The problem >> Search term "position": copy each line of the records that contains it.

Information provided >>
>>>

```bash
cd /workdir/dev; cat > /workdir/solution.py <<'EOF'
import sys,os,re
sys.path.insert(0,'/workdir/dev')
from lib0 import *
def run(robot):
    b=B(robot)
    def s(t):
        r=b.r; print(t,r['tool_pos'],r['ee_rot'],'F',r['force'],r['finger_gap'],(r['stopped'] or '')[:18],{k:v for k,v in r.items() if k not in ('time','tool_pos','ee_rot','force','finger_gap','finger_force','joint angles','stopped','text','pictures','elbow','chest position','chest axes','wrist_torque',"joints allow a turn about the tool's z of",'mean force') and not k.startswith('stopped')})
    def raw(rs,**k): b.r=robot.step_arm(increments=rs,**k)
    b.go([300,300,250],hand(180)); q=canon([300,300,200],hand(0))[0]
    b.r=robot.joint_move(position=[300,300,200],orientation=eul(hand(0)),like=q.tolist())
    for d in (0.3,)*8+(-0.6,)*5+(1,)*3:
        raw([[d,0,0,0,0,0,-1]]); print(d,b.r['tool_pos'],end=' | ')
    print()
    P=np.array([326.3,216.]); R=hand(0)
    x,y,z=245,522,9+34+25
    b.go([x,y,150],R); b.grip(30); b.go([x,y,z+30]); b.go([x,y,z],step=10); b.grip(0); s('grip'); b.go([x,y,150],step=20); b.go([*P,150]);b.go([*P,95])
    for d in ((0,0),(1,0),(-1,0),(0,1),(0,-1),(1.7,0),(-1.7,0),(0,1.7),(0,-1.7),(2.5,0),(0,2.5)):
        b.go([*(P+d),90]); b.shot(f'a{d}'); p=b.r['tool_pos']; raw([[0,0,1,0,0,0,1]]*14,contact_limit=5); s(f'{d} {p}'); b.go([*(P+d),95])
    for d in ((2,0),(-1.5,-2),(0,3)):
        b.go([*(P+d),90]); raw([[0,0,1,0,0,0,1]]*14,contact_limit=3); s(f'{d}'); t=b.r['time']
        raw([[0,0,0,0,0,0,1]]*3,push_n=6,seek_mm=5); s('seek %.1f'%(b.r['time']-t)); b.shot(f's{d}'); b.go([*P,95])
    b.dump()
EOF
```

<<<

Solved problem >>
        r=b.r; print(t,r['tool_pos'],r['ee_rot'],'F',r['force'],r['finger_gap'],(r['stopped'] or '')[:18],{k:v for k,v in r.items() if k not in ('time','tool_pos','ee_rot','force','finger_gap','finger_force','joint angles','stopped','text','pictures','elbow','chest position','chest axes','wrist_torque',"joints allow a turn about the tool's z of",'mean force') and not k.startswith('stopped')})
    b.r=robot.joint_move(position=[300,300,200],orientation=eul(hand(0)),like=q.tolist())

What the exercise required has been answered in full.